Bat Country @ Bennetts Lane Review

Bat Country

I walk into Bennetts Lane (24 February) – a funky, little jazz club tucked away in an alleyway somewhere in the north of the Melbourne CBD – and perch myself on a stool by the wall ready for Bat Country.


There's a yellow, glowing bar off to the right, with jazz albums and fine liquor lined along the wall. It's an intimate, little venue with circular black tables dotted in the centre and a tiny stage up front where a red guitar, double bass, drum kit and a covered piano sit.

The chattering in the dark room dies down as Lincoln McKenzie (guitarist) picks up his guitar and starts fiddling about, tuning and preparing his effects; it seemed to me like he was doing some kind of soundcheck, very nonchalantly making this buzzing, echoing sound like flying creatures coming from the distance then fading back out – quite dark and insidious.

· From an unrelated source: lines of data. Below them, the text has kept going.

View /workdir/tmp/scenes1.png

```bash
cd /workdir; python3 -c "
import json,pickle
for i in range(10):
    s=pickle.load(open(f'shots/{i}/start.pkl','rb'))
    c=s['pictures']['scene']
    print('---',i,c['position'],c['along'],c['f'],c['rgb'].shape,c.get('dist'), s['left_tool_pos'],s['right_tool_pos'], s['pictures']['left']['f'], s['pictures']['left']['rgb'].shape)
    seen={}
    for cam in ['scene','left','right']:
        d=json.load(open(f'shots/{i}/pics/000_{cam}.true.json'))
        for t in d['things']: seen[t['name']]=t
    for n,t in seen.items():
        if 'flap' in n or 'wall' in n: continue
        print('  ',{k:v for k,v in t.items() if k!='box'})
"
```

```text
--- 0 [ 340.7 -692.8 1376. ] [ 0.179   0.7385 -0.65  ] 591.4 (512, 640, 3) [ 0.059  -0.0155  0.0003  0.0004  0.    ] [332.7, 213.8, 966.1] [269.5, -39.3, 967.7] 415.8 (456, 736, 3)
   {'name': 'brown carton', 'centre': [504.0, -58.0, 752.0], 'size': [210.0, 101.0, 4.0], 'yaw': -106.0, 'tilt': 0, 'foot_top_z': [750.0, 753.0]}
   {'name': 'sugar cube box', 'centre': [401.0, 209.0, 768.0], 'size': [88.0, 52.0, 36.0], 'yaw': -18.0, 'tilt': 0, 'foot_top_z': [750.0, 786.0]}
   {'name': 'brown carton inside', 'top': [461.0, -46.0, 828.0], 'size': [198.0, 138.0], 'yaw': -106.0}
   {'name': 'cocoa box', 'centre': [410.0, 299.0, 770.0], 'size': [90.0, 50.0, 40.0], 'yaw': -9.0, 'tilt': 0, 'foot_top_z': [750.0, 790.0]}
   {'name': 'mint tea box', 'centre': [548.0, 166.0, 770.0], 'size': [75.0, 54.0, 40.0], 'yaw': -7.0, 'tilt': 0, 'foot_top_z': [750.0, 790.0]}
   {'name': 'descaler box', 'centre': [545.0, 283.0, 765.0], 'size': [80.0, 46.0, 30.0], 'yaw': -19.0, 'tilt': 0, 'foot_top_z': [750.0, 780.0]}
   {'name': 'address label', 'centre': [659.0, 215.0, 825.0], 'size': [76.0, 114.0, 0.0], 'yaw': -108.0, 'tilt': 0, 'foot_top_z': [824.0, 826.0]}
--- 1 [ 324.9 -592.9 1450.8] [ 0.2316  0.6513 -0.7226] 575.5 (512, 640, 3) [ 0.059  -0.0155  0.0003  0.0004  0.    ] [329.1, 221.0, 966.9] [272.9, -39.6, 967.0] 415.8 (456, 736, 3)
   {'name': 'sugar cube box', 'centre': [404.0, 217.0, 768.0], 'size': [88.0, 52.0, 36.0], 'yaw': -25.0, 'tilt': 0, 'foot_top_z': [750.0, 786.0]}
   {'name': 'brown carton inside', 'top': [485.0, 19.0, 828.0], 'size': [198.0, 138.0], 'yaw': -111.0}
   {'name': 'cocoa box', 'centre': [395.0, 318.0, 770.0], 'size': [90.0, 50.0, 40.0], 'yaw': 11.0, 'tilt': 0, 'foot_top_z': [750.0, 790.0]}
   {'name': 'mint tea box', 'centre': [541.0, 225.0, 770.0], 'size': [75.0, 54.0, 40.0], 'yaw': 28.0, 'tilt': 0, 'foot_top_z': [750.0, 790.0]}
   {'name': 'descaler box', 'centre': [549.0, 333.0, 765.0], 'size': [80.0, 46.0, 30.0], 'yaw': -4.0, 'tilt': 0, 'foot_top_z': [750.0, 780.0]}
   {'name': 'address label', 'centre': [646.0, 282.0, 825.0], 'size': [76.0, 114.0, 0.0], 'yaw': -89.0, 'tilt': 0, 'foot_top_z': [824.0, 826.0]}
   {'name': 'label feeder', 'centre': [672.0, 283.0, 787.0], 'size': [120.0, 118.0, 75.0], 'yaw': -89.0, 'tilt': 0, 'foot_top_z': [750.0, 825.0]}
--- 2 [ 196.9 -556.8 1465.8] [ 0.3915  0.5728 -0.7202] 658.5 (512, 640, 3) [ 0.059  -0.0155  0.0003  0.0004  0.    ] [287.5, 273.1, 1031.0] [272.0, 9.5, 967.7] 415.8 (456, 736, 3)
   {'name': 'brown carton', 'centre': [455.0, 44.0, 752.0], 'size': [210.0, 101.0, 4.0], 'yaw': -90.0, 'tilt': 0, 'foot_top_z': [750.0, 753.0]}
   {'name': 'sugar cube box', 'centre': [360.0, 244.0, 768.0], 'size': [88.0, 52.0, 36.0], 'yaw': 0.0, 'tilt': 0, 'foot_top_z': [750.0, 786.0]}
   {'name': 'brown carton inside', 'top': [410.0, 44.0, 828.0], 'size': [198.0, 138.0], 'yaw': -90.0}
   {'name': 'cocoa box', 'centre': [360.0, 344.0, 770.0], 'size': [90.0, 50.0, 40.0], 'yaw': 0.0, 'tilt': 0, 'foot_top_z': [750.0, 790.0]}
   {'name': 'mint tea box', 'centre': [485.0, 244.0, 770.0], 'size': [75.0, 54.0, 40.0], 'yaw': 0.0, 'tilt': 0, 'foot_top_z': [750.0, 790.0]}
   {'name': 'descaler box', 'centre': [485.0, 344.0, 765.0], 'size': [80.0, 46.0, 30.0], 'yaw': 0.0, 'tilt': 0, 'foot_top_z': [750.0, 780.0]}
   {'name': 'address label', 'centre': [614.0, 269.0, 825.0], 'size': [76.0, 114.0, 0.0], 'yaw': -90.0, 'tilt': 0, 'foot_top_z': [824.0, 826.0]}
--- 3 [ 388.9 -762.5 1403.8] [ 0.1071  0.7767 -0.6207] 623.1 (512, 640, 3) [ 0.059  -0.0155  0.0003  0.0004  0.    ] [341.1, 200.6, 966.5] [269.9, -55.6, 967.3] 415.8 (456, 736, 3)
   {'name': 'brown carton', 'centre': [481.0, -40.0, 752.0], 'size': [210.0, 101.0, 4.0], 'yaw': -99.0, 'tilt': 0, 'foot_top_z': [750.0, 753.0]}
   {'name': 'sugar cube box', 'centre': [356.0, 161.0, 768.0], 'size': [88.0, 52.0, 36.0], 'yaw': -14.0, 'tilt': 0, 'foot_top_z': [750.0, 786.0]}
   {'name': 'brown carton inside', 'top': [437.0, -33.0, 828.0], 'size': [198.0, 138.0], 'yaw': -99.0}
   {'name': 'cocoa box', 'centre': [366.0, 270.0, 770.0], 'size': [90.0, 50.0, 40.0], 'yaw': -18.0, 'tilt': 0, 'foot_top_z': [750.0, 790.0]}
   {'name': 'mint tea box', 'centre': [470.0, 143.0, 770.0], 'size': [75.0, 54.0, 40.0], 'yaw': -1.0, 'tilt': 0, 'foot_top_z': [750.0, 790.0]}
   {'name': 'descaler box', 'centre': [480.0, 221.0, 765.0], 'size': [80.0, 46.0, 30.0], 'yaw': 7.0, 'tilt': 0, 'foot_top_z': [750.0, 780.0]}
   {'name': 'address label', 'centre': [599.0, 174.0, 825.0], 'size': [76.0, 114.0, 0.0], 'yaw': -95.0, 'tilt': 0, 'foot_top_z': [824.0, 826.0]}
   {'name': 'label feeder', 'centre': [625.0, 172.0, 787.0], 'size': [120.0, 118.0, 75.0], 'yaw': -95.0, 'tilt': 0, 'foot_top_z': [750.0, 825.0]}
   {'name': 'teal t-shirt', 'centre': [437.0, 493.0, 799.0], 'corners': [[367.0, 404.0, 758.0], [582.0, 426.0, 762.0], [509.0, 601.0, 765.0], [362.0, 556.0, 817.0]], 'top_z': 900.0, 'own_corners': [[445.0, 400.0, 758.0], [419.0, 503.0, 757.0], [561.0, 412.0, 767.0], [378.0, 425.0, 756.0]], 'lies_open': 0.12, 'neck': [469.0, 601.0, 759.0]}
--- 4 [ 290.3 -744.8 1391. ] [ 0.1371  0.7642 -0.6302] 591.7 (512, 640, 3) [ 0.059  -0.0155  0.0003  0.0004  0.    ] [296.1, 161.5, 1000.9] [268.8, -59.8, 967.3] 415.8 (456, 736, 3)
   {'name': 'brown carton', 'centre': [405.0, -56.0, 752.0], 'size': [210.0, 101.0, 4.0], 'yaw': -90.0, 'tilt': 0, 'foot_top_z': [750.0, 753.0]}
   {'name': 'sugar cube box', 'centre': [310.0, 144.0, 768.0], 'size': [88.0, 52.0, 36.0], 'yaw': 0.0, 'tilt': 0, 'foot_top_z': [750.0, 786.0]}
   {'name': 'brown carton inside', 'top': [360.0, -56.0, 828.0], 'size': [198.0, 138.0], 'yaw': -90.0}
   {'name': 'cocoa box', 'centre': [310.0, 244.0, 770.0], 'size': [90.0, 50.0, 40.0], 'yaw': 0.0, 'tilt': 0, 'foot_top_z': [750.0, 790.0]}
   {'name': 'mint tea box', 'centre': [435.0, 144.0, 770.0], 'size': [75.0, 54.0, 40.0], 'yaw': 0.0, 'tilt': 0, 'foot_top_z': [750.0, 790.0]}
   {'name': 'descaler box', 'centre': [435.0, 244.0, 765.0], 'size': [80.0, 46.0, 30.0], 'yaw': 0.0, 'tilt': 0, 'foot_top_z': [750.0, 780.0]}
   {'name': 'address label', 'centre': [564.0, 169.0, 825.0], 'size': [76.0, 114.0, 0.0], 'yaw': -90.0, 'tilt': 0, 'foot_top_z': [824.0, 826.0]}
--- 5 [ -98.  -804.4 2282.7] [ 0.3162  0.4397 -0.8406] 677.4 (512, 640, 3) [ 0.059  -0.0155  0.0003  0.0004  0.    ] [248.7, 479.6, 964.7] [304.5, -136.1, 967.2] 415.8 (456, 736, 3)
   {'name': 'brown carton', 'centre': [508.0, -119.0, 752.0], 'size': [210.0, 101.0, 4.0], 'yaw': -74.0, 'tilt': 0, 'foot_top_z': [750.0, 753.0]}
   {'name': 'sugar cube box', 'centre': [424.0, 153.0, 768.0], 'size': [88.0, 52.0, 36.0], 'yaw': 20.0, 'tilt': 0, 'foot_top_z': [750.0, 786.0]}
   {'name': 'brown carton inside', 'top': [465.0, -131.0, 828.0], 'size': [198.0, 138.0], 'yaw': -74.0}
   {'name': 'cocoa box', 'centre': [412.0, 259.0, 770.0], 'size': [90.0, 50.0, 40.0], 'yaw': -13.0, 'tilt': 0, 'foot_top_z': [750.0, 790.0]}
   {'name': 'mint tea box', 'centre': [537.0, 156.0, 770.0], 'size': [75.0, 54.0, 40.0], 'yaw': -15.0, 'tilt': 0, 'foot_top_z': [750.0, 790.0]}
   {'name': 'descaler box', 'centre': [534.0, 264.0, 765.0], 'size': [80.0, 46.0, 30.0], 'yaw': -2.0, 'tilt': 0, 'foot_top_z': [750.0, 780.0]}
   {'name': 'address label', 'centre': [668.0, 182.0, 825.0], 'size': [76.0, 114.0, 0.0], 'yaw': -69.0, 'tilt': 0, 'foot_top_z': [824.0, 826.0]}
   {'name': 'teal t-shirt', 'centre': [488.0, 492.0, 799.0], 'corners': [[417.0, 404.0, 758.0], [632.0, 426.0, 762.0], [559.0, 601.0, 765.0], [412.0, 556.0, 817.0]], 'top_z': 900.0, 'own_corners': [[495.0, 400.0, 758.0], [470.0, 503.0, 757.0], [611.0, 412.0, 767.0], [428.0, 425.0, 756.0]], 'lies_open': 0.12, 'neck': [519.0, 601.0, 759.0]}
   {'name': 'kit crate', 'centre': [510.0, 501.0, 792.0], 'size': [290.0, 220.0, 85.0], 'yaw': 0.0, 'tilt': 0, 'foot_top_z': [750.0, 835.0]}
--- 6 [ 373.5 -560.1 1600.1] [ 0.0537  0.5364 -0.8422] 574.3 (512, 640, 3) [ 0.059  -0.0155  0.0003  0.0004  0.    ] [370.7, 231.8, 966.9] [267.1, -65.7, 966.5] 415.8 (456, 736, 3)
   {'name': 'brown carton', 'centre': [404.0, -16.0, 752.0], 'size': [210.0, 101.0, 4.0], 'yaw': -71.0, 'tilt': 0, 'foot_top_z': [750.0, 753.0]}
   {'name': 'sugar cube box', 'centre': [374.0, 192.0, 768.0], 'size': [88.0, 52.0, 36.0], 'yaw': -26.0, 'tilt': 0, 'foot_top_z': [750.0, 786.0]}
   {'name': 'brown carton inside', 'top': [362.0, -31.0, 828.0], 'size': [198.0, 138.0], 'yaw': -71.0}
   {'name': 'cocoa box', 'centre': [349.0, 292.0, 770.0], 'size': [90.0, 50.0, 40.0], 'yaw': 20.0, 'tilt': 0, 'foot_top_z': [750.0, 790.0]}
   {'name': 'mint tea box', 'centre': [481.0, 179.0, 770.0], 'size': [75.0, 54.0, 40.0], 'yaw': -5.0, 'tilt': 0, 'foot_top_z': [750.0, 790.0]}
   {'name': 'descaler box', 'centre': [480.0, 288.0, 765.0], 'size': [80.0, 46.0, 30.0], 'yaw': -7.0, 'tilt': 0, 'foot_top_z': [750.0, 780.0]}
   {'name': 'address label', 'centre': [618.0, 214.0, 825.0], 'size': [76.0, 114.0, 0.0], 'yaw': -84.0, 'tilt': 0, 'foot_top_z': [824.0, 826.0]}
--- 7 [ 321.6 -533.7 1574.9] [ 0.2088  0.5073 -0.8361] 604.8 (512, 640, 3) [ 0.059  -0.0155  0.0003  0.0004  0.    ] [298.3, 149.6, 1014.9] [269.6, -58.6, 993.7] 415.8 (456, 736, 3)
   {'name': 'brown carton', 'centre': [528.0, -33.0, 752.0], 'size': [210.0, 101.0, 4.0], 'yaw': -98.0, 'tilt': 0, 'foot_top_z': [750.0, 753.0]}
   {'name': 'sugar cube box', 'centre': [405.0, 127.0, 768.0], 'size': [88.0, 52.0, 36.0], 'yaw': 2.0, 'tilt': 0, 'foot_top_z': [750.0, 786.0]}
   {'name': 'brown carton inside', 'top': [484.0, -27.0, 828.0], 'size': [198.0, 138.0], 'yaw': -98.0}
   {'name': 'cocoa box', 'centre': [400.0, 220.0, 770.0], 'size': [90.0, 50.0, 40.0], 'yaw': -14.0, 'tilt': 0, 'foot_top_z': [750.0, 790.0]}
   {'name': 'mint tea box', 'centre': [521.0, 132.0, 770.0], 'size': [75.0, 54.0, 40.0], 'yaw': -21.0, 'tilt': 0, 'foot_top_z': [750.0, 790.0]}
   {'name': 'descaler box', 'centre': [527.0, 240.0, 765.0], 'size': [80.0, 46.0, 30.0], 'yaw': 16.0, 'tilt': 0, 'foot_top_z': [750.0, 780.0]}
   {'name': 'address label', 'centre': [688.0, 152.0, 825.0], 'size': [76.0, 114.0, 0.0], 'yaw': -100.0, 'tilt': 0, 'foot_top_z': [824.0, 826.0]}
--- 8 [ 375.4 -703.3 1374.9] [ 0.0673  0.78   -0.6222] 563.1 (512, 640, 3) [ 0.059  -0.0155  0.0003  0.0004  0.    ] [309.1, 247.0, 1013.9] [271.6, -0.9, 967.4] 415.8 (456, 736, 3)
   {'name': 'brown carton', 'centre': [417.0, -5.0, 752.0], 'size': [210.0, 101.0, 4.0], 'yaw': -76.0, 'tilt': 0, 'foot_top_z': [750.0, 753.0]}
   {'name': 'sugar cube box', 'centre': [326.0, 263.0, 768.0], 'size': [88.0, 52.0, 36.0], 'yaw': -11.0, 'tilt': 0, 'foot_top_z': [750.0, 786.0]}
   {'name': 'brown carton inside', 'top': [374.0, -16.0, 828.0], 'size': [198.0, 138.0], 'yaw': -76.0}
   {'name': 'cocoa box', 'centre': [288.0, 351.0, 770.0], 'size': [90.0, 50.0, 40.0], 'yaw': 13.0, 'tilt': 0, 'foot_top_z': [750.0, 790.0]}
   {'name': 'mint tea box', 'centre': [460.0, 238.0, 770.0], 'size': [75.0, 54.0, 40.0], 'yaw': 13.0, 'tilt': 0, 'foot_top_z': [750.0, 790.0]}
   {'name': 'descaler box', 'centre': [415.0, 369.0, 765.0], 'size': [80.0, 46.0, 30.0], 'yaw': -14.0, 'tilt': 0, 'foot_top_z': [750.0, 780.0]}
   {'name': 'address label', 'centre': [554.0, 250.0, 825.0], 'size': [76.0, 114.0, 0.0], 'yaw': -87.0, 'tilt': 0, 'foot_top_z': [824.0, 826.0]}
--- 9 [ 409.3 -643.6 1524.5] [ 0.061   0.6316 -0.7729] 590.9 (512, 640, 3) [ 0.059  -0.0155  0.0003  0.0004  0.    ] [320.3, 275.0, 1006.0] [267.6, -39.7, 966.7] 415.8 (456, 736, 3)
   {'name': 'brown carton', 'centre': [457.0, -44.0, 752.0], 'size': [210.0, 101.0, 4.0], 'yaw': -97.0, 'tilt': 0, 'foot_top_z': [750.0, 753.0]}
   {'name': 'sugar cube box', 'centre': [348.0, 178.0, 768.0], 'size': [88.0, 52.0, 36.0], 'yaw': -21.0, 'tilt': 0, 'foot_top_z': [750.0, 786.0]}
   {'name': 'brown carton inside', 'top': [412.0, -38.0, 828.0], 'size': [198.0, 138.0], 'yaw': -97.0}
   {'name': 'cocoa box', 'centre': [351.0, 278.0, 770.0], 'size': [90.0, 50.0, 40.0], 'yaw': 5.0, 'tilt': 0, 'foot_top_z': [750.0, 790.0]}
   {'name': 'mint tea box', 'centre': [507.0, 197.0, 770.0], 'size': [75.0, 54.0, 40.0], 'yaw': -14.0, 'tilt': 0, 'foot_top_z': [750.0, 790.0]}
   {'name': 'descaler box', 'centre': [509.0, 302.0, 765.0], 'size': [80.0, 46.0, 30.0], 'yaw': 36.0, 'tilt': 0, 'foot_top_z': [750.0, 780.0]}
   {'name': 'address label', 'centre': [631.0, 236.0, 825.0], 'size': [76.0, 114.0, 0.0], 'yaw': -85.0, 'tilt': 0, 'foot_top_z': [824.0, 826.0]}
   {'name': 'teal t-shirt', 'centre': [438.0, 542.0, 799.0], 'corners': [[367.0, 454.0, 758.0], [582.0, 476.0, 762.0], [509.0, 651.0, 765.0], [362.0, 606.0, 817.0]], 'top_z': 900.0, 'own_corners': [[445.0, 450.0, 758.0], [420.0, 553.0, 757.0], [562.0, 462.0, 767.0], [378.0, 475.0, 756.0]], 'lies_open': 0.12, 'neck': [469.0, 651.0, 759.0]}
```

But then he loops the noise and without announcement or a word spoken the other two members take to the stage and roll instantly upon grabbing their instruments into their first song. It was a buoyant kind of song, sticking within the parameters of my idea of normal jazz except for McKenzie's strange guitar loop fading in and out.

Steve Hornby (double bass) was plucking away at his giant, wooden contraption, carving canyons into the air with quick fingers producing slow, yet wonderfully mobile grooves. McKenzie teamed with Steve's sound path playing mainly single-note combinations along the scales rather than chords (to begin with) and Sarah Glades (percussion) kept the boat afloat with her soft bounces and seamlessly fast tapping, emanating a stream of sound like the blood of their musical organism.

The song ends and after a little bit of chat, in which they chastise and read 'ignorant’ exerts from a bad review they got (which makes me a little nervous), they head into their next song 'The Beast Opens Its Jaws / When The World Laughs' and by God is it a shift. McKenzie plays around again with the guitar effects, making some far-out and eerie landscapes for the song's backdrop then lines the mood with some sharp, solo patterns that build into darker-chorded grooves, maliciously prowling as the name suggests.

Then, they all give each other a sly smile and casually drop into an all out, yet harmonious and well timed, complete thrashing of instruments. Hot and heated sounds are bellowing and thundering out as if the very gates of hell had opened; this I'm sure must have been the moment the beast opened its jaws. Then another sudden shift in mood and the noise drops, easing into a sweet, tonal lull with the quiet gentle yelp of the guitar here and there, the fast yet gentle tapping ribbons to the symbols, a slow swaying of the bass. It's like 'okay, shit, you've been eaten and now your just hanging calm and weightless in the beast's big old belly'.

Now from a distance, slow and growing out of the musical abyss, Sarah starts at the drums. Her eyes are closed and she has a wonderful grin on her face, like she truly loves it. The soft noise creeps; your head bobs along to her tight-wire balance and timing as it accelerates beat by beat into an absolutely delicious, powerful frenzy, incomprehensibly fast; and then its drops back out amidst the claps of the crowd into a soft, sweet riff, with Mackenzie's eerie guitar effects coming in once again and bringing it to an end with a lovely, light, jazzy happy ending. I was sufficiently impressed after that and they seemed to be loving it up there doing their thing.

After a bit more talk and bagging out of that terrible review they carried on with the gig, exhibiting throughout the sheer diversity of sound they are capable of. All their songs were lined with sudden changes and surprises. They are a well-made synthesis of improvisational jazz and experimental semi-psychedelic hard rock.

They are all extremely talented musicians but it was McKenzie's wide and spooky guitar range that had complete control of the mood like the head of a snake, giving the band an extra dimension that makes them stand out as something different and hard to define.